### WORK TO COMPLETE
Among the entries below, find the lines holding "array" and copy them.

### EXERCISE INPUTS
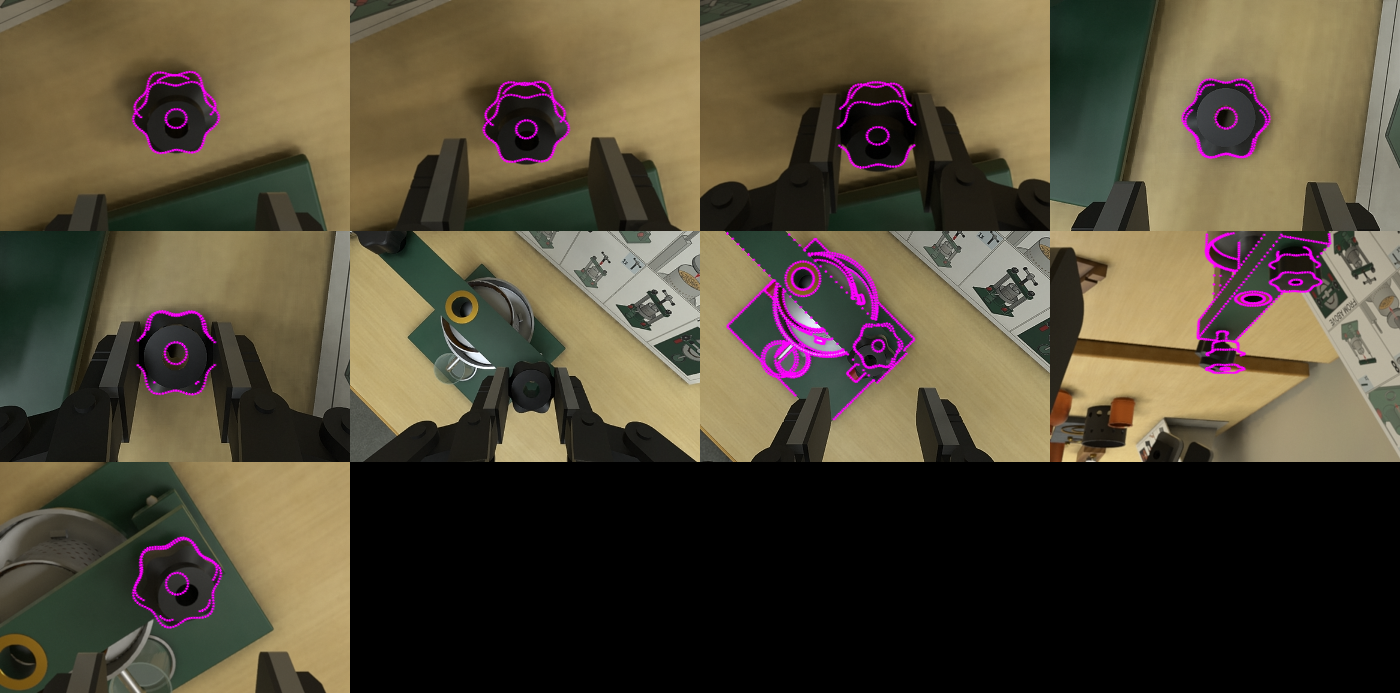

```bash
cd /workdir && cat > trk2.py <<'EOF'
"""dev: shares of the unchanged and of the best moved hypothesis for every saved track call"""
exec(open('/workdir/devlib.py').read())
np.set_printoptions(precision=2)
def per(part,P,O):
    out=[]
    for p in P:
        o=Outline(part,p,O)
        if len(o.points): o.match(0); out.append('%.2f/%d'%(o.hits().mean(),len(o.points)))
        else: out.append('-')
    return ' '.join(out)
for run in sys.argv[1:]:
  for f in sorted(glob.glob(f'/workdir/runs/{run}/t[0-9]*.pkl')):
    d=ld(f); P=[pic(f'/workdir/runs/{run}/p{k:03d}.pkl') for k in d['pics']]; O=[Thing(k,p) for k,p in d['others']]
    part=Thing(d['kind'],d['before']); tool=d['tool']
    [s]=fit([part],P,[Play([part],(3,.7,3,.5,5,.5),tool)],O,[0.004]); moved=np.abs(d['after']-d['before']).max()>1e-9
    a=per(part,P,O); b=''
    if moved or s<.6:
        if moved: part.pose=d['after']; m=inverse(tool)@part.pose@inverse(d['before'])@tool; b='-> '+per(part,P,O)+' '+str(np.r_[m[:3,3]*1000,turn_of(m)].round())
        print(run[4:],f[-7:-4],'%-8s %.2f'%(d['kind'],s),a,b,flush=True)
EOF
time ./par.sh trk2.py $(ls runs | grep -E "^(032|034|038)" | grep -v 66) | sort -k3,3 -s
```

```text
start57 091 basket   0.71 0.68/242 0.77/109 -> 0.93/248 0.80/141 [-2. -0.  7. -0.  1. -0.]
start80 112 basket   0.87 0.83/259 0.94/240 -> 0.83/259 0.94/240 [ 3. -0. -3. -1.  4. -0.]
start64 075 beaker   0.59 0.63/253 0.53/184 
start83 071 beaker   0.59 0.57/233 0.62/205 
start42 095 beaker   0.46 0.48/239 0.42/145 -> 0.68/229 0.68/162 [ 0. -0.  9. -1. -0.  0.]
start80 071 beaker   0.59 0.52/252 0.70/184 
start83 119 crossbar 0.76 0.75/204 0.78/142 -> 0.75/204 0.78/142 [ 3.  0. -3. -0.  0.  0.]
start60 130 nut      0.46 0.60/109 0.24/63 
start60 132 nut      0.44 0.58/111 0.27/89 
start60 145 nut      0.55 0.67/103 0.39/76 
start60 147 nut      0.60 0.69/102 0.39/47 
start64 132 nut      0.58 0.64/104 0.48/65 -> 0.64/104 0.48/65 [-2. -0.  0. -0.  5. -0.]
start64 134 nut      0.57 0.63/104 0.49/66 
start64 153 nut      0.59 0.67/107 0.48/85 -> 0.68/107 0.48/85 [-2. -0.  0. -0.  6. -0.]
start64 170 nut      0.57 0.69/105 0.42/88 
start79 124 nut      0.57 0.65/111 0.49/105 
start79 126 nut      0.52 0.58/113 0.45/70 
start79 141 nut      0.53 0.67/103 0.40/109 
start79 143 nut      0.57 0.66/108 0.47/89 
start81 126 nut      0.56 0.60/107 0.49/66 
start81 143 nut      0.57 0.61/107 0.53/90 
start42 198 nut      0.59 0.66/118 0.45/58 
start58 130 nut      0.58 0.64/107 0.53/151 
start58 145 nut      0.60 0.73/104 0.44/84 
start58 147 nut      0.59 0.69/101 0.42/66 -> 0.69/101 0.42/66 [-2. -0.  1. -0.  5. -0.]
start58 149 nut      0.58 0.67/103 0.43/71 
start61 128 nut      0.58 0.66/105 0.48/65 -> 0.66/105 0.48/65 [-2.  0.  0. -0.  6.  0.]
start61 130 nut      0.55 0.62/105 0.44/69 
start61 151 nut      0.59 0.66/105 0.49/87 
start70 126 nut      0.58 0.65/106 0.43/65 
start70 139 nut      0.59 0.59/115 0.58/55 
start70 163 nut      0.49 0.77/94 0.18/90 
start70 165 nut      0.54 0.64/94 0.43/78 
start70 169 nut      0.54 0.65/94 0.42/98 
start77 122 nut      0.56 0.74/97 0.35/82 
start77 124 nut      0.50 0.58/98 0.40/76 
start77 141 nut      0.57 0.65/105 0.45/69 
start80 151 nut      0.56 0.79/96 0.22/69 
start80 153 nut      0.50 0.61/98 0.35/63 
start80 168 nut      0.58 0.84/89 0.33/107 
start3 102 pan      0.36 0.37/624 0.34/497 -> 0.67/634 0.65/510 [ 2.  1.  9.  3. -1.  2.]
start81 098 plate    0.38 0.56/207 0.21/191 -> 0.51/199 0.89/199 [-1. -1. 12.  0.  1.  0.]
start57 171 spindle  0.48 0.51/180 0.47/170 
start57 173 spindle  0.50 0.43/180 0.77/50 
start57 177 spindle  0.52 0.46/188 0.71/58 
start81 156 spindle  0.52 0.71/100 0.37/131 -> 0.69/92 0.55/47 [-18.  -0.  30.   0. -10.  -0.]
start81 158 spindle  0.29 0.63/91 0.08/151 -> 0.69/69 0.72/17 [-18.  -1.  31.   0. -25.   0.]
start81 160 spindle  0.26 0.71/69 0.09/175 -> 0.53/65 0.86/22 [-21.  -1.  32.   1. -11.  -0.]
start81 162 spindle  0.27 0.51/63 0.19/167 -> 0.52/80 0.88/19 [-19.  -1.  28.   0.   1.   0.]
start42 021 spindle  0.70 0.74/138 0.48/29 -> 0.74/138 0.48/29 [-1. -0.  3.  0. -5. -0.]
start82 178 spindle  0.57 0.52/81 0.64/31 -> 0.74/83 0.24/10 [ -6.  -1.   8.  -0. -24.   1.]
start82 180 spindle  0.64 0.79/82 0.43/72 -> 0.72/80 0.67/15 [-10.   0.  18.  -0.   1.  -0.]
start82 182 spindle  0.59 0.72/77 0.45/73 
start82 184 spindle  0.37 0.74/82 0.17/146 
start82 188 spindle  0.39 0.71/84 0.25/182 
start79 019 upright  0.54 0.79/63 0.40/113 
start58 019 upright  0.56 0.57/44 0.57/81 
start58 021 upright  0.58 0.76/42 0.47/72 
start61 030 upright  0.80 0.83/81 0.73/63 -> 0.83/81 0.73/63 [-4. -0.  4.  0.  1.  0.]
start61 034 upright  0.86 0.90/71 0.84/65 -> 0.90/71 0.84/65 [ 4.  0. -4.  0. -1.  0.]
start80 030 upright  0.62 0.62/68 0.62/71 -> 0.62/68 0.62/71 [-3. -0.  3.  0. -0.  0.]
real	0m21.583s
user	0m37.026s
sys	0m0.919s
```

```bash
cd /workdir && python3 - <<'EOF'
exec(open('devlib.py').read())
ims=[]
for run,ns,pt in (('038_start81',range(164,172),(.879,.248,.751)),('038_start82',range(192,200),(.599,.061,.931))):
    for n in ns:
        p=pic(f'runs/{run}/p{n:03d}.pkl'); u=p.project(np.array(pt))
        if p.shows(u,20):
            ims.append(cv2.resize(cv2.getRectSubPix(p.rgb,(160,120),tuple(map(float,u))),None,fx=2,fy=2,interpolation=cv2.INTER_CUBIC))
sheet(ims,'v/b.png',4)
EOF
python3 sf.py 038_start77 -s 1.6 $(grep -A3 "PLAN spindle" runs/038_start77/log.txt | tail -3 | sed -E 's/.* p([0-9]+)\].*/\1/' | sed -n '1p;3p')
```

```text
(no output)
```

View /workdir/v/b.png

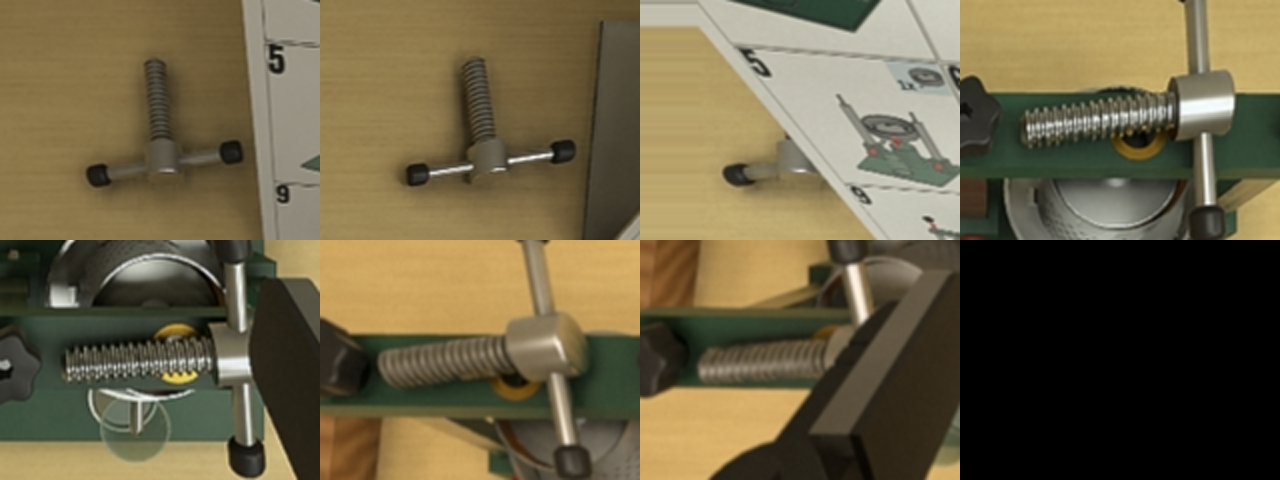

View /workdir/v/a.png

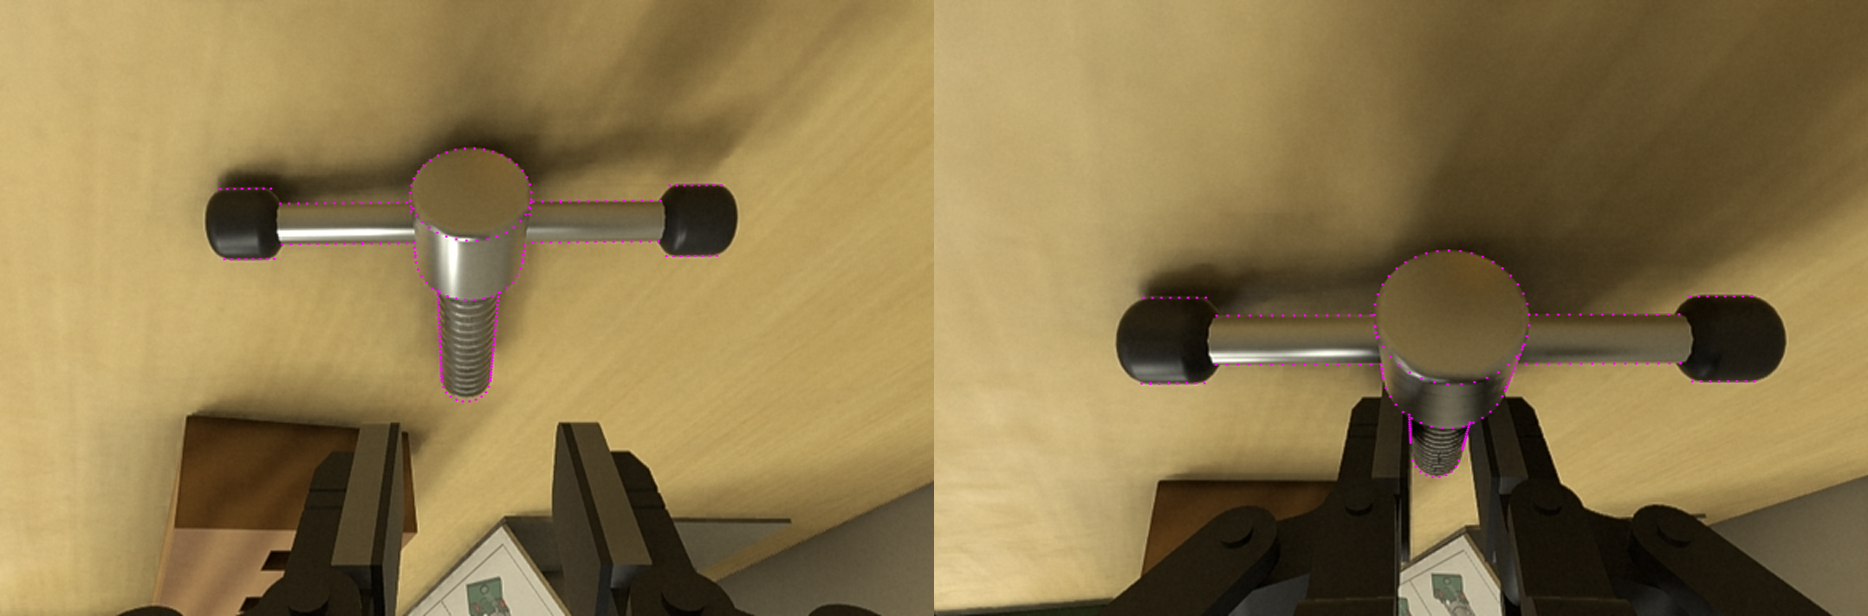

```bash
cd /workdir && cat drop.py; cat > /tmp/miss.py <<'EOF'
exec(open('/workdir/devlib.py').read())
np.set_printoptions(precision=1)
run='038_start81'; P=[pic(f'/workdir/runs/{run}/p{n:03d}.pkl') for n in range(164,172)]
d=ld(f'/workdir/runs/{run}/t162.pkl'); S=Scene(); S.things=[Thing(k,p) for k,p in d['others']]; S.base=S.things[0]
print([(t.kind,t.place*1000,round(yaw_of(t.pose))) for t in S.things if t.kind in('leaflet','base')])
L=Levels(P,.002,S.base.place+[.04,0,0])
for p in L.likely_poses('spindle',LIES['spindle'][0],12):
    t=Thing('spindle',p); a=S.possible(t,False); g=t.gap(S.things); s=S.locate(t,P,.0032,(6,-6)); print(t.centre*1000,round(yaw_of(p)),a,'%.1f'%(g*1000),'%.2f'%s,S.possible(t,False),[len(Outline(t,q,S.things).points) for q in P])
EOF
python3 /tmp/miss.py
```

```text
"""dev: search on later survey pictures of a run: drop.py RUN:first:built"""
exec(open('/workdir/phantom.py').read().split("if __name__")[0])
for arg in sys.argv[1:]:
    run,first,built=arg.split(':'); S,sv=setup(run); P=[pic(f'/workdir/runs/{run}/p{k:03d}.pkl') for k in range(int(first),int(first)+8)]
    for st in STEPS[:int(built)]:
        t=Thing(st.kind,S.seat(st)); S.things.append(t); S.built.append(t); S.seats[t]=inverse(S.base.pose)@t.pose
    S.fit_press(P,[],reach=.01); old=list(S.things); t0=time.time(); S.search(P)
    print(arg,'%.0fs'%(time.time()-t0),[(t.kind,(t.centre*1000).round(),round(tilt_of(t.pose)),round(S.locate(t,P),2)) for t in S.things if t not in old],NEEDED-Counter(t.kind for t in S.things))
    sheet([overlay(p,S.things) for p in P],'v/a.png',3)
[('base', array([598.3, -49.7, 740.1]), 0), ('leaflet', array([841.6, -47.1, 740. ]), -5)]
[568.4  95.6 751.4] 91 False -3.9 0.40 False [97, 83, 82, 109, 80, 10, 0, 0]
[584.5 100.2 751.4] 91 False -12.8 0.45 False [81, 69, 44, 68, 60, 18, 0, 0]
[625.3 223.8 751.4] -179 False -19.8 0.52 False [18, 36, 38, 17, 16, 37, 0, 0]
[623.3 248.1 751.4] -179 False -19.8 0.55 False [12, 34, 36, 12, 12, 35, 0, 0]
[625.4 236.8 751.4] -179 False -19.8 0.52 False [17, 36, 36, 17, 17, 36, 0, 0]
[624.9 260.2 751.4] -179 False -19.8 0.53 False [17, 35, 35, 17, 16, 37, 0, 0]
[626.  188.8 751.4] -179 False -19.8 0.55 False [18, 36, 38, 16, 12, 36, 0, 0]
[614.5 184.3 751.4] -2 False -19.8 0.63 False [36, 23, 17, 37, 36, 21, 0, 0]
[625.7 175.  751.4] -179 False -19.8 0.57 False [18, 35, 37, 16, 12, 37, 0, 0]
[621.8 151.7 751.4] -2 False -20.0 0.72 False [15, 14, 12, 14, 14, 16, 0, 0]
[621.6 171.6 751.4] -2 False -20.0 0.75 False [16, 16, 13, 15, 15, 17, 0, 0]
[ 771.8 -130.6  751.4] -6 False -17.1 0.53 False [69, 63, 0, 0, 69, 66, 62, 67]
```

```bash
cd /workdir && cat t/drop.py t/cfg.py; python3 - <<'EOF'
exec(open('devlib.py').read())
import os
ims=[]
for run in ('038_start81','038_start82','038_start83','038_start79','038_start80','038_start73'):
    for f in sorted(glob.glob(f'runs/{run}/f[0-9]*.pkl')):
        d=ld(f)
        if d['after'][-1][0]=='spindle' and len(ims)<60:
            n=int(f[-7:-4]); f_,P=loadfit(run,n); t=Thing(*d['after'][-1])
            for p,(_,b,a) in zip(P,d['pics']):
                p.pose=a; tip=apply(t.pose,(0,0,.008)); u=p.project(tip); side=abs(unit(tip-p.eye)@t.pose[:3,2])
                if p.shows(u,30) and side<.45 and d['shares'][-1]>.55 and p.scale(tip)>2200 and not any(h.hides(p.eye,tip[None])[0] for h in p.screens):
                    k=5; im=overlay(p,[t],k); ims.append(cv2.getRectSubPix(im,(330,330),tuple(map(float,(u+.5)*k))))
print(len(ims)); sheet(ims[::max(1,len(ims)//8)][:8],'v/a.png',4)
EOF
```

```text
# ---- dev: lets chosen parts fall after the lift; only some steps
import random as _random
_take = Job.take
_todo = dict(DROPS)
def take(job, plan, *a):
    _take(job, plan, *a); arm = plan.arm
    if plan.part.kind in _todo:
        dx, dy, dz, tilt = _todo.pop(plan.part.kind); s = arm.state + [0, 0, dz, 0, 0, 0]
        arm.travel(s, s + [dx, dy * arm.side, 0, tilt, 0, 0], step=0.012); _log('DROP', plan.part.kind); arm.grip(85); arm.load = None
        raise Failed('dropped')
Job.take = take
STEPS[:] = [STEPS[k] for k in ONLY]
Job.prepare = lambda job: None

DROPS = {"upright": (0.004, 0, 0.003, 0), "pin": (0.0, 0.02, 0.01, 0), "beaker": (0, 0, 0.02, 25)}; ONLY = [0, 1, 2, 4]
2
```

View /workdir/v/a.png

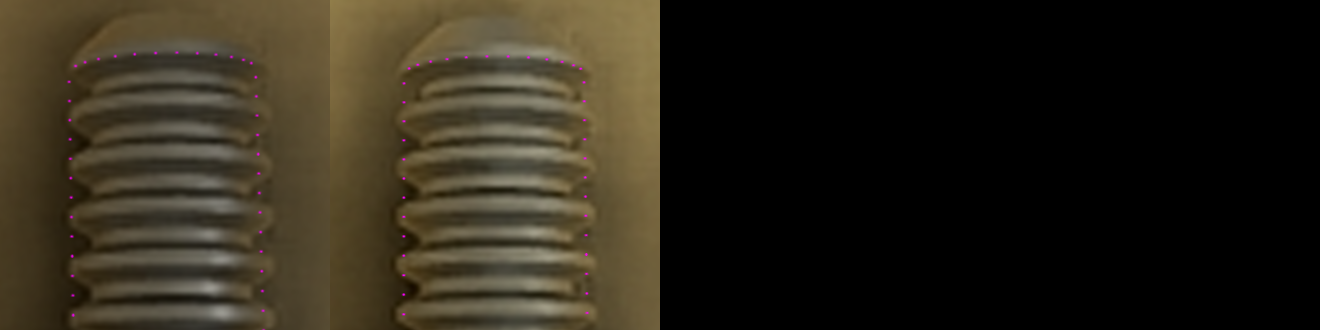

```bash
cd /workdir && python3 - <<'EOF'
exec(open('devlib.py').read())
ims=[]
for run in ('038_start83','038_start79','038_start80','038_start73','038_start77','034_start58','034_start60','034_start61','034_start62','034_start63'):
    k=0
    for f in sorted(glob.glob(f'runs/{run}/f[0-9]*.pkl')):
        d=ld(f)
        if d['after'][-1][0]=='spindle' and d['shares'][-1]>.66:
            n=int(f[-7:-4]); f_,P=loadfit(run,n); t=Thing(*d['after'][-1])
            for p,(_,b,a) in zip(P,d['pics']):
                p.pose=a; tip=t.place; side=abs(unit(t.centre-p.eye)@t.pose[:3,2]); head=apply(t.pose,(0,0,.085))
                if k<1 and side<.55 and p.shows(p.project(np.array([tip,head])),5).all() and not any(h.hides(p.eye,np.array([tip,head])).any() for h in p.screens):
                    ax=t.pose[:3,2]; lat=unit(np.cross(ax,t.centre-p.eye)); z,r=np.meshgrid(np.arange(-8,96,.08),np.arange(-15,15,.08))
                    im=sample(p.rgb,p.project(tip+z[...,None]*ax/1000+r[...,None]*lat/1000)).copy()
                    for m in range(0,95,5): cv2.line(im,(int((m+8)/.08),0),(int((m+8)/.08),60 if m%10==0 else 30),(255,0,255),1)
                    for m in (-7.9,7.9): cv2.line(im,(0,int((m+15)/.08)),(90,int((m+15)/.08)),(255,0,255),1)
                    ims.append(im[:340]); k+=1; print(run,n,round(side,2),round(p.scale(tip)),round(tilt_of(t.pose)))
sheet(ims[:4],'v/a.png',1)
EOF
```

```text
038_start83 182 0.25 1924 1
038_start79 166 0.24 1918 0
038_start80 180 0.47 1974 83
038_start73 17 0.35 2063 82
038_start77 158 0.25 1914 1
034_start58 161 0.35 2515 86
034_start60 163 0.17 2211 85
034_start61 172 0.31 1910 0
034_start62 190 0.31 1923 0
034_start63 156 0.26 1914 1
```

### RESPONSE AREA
        p=pic(f'runs/{run}/p{n:03d}.pkl'); u=p.project(np.array(pt))
[('base', array([598.3, -49.7, 740.1]), 0), ('leaflet', array([841.6, -47.1, 740. ]), -5)]
                if k<1 and side<.55 and p.shows(p.project(np.array([tip,head])),5).all() and not any(h.hides(p.eye,np.array([tip,head])).any() for h in p.screens):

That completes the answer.